Ann’s voice is fluttery. “Pippa? Pippa?”
Felicity is sobbing. “You left her there! You did it!”
The last candle sputters and dies.
CHAPTER THIRTY-SEVEN
“YOU’VE GOT TO HELP ME!”
I’m a wild-eyed thing standing outside Kartik’s tent. He doesn’t argue with me, doesn’t say a word, not even when I tell him what’s happened. He hoists Pippa over his shoulder and carries her through the woods all the way to Spence. The only time he stops is when we pass the ravine and the corpse of the deer we’ve left there. He helps us get Pippa to her room, and then I’m racing for Mrs. Nightwing’s door. I bang furiously, calling her name with a desperation I can’t hold back.

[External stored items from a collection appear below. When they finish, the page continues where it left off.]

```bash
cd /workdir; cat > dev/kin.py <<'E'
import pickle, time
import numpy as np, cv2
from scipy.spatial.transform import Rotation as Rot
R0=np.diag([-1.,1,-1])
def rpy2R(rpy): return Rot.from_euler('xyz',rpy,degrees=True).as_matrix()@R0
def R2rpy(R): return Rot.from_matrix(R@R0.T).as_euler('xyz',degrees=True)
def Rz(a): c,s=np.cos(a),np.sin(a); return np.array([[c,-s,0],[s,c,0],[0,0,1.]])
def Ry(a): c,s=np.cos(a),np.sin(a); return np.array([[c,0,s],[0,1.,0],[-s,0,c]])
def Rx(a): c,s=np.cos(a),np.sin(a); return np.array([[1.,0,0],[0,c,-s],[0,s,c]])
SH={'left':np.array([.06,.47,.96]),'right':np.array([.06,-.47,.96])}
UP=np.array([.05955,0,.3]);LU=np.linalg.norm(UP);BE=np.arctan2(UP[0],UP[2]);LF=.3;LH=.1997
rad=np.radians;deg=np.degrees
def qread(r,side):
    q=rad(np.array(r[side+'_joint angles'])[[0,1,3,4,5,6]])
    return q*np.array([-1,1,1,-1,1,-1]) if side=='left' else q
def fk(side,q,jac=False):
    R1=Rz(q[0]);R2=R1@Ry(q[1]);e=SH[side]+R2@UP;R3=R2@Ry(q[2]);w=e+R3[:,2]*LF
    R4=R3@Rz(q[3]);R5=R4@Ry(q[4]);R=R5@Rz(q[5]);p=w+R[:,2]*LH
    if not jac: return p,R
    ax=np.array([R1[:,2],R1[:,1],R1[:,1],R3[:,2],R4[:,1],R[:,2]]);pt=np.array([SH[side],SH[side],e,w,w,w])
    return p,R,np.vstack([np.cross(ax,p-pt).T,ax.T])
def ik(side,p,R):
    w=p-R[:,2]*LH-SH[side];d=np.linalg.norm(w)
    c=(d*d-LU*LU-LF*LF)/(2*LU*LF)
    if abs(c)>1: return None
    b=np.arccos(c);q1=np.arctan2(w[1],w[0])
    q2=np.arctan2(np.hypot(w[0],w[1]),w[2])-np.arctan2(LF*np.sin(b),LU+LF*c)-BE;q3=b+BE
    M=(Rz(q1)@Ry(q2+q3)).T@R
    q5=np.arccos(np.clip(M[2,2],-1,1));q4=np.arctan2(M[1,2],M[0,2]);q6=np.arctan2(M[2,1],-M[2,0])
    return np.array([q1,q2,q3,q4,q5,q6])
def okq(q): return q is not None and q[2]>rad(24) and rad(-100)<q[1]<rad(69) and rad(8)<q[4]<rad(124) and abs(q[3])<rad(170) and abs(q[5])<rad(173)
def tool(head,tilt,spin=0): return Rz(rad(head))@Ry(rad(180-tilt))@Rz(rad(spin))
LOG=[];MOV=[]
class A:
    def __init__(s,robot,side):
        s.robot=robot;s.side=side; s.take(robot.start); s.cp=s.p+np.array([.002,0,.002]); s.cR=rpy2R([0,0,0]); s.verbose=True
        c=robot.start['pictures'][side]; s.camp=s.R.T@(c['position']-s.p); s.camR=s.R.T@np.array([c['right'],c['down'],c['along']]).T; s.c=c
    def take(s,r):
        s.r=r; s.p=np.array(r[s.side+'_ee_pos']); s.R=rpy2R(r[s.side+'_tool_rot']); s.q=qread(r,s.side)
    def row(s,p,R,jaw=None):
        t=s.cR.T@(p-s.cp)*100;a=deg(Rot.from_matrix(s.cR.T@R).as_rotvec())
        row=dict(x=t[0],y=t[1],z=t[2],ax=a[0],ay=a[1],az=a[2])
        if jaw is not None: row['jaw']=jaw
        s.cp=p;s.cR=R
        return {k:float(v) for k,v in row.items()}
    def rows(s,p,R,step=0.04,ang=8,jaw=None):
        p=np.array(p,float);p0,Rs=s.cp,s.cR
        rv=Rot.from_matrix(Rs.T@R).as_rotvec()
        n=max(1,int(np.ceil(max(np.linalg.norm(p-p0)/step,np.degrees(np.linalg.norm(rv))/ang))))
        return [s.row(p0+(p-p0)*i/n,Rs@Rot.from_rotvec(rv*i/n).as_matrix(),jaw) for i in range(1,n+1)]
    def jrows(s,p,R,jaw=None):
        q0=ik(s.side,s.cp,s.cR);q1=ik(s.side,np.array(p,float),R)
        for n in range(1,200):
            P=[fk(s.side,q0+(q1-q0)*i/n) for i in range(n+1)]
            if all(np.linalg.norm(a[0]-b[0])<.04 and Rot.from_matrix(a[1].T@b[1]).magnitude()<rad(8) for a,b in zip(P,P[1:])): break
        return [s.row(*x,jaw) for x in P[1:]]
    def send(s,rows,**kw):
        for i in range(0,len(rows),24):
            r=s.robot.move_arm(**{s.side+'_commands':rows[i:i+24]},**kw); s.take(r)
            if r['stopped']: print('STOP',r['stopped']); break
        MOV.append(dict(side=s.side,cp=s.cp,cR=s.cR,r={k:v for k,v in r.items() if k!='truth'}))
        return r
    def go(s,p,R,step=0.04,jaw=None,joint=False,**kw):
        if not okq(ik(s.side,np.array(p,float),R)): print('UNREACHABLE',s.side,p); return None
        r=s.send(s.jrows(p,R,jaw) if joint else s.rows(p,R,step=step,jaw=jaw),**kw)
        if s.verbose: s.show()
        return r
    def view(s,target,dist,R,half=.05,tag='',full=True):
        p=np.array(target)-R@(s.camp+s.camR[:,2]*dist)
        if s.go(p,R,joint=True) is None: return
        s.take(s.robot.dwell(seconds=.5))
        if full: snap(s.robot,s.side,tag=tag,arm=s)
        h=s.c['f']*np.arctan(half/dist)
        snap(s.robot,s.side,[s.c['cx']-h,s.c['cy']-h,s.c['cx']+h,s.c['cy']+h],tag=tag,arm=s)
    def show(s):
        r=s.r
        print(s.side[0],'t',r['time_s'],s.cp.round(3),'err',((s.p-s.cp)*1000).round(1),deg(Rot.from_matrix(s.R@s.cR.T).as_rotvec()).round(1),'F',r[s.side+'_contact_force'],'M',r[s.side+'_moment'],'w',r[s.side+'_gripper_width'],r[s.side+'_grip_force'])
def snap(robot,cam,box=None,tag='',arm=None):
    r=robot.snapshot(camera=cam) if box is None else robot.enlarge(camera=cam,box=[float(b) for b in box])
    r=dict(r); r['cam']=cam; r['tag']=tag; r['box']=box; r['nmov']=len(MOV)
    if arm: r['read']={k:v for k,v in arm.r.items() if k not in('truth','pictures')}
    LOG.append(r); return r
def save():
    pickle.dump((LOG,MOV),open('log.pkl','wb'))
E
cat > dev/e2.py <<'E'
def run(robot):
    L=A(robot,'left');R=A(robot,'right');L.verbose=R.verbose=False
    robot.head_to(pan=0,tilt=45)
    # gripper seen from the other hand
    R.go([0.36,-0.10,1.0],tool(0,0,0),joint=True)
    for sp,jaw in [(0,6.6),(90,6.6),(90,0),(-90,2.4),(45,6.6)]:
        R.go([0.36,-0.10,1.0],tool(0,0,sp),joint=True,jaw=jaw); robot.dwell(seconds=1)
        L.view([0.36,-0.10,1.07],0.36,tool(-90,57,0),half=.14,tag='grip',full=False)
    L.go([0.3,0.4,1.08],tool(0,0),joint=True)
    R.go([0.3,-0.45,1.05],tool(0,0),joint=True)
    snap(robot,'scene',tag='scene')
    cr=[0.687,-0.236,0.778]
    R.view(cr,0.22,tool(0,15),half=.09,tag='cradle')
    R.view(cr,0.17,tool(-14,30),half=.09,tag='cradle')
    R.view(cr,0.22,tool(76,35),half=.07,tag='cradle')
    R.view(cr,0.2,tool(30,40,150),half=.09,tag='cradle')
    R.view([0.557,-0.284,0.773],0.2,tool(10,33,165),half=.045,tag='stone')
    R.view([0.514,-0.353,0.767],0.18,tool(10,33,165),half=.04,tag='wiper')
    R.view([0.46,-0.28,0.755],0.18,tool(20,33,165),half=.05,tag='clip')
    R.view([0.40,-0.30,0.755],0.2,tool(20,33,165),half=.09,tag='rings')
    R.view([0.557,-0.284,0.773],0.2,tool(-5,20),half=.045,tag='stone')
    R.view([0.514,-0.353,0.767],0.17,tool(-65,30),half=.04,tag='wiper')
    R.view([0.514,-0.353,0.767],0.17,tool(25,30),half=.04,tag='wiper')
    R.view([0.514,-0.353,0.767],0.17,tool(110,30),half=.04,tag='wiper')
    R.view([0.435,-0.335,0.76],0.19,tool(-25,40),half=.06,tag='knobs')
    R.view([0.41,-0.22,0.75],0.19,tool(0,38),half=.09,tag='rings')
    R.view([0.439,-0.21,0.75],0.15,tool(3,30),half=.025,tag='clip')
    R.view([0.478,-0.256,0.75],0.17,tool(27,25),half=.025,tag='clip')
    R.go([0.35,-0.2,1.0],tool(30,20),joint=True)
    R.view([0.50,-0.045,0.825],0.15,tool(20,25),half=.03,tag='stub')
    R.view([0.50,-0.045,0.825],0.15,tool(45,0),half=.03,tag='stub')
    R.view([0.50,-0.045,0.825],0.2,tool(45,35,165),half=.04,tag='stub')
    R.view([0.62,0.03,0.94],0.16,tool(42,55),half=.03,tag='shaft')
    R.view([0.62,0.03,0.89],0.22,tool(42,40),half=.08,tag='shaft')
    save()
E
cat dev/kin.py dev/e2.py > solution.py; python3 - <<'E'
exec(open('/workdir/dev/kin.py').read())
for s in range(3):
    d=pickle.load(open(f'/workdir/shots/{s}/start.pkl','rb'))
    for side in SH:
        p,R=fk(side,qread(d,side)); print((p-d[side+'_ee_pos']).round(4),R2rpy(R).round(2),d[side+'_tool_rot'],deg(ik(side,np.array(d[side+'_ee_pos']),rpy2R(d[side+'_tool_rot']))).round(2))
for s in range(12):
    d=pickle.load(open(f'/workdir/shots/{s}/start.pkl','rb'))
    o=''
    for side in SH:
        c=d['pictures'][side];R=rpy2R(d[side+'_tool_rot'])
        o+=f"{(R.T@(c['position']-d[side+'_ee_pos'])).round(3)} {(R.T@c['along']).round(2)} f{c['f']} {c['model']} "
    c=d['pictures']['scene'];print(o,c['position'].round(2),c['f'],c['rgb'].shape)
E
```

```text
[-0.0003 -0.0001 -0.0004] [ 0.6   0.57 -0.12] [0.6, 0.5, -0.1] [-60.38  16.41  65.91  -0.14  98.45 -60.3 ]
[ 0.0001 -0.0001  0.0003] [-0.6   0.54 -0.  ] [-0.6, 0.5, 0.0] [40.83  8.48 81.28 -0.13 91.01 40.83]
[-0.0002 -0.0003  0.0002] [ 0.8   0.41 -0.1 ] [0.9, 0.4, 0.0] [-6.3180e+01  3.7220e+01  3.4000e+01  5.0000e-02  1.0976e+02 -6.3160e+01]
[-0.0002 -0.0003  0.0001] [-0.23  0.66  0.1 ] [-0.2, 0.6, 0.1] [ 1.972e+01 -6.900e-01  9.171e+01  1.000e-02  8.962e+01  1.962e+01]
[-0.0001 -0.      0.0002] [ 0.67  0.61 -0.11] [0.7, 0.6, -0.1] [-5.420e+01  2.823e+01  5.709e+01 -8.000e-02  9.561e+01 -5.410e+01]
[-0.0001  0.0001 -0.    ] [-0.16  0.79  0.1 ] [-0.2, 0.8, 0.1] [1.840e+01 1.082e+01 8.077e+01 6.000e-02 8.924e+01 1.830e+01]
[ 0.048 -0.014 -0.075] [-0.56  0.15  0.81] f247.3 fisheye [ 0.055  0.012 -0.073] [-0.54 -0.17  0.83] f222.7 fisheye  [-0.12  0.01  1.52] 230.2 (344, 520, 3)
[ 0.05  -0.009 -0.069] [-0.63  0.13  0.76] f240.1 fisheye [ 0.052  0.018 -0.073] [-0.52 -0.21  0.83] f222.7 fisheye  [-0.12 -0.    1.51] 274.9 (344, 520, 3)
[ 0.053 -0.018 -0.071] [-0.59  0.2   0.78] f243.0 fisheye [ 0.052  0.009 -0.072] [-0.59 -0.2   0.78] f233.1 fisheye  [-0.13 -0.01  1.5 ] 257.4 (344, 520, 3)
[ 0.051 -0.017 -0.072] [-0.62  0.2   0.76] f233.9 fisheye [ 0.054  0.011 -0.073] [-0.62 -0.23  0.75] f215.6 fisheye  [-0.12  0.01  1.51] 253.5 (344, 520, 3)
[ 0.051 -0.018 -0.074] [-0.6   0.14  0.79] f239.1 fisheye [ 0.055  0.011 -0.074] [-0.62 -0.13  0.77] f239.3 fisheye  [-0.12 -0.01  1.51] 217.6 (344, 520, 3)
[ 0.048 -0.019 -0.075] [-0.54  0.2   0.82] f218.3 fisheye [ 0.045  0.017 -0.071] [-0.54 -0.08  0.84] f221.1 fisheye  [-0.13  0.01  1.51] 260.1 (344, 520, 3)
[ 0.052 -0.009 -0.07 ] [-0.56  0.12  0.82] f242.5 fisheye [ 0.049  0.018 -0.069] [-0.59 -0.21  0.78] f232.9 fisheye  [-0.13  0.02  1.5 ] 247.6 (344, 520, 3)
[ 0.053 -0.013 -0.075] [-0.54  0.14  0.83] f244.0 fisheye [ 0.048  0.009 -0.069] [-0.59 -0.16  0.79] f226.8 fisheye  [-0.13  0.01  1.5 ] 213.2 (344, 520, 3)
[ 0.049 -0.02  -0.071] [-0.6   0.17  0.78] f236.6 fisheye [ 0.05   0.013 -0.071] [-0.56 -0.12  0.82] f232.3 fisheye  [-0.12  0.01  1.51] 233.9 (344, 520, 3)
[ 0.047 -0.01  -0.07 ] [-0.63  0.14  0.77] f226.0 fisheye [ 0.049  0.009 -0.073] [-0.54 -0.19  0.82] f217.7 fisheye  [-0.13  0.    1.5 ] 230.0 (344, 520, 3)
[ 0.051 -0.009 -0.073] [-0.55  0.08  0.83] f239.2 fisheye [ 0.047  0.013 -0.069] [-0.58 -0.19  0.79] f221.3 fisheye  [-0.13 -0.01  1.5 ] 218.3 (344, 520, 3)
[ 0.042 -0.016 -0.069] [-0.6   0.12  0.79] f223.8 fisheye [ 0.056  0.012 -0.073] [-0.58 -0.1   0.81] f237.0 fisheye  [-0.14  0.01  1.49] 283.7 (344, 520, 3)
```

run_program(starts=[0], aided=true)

Our headmistress throws open the door. Her nightcap is sliding down her long, graying braids. “What on earth? Miss Doyle, what are you doing in your clothes? Why aren’t you in bed?”
“It’s Pippa,” I gasp. “She . . .” I can’t finish, but it doesn’t matter. Mrs. Nightwing has caught the alarm in my voice. She springs into action with that immovable firmness of hers, a quality I’ve never truly appreciated until this moment.
“Tell Brigid to call for Dr. Thomas at once.”
The lights burn through the night. I sit at the window in the library, hugging my knees in my arms, making myself as small as possible. At the edges of sleep, I see her. Wet. Hollow-eyed. Slipping under the smooth surface with a scream for help. I dig my fingernails into my palm to stay awake. Felicity paces past me. She avoids looking at me, but her silence speaks for her.
You left her there, Gemma. Alone in that watery grave.
A lantern moves across the lawn. Kartik. The light bobs and shakes in its metal cage. I have to strain to see him. He’s carrying a shovel, and I know that he’s going back to what he couldn’t ignore in the ravine. He’s going to bury the deer.
But whether he’s doing it to protect me or himself, I cannot know.
I sit for a long time and watch the night bruise toward morning, the purple turning yellow, the yellow fading till it’s as if the dark has never marked the skin of the sky at all. By the time the sun peeks over the trees, I’m ready to take one last journey.
“Keep this,” I say, crumpling the crescent eye amulet into Felicity’s hands.
“But why?”
“If I don’t come back . . .” I stop. “If something should go wrong, you’ll need to find the others. They’ll need to know you’re one of them.”
She stares at the silver amulet.
“It will be up to you to come after me.” I pause. “Or close the realms for good. Do you understand?”
“Yes,” she whispers. “Promise you’ll come back.”
The scrap of silk from my mother’s dress is soft in my tight fist. “I’m going to try.”
CHAPTER THIRTY-EIGHT
THERE ARE NO BIRDS. NO FLOWERS. NO SUNSET. THERE’S an eerie grayness to everything beyond the bright door. The empty boat is still on the river, stuck fast in a thin sheet of ice.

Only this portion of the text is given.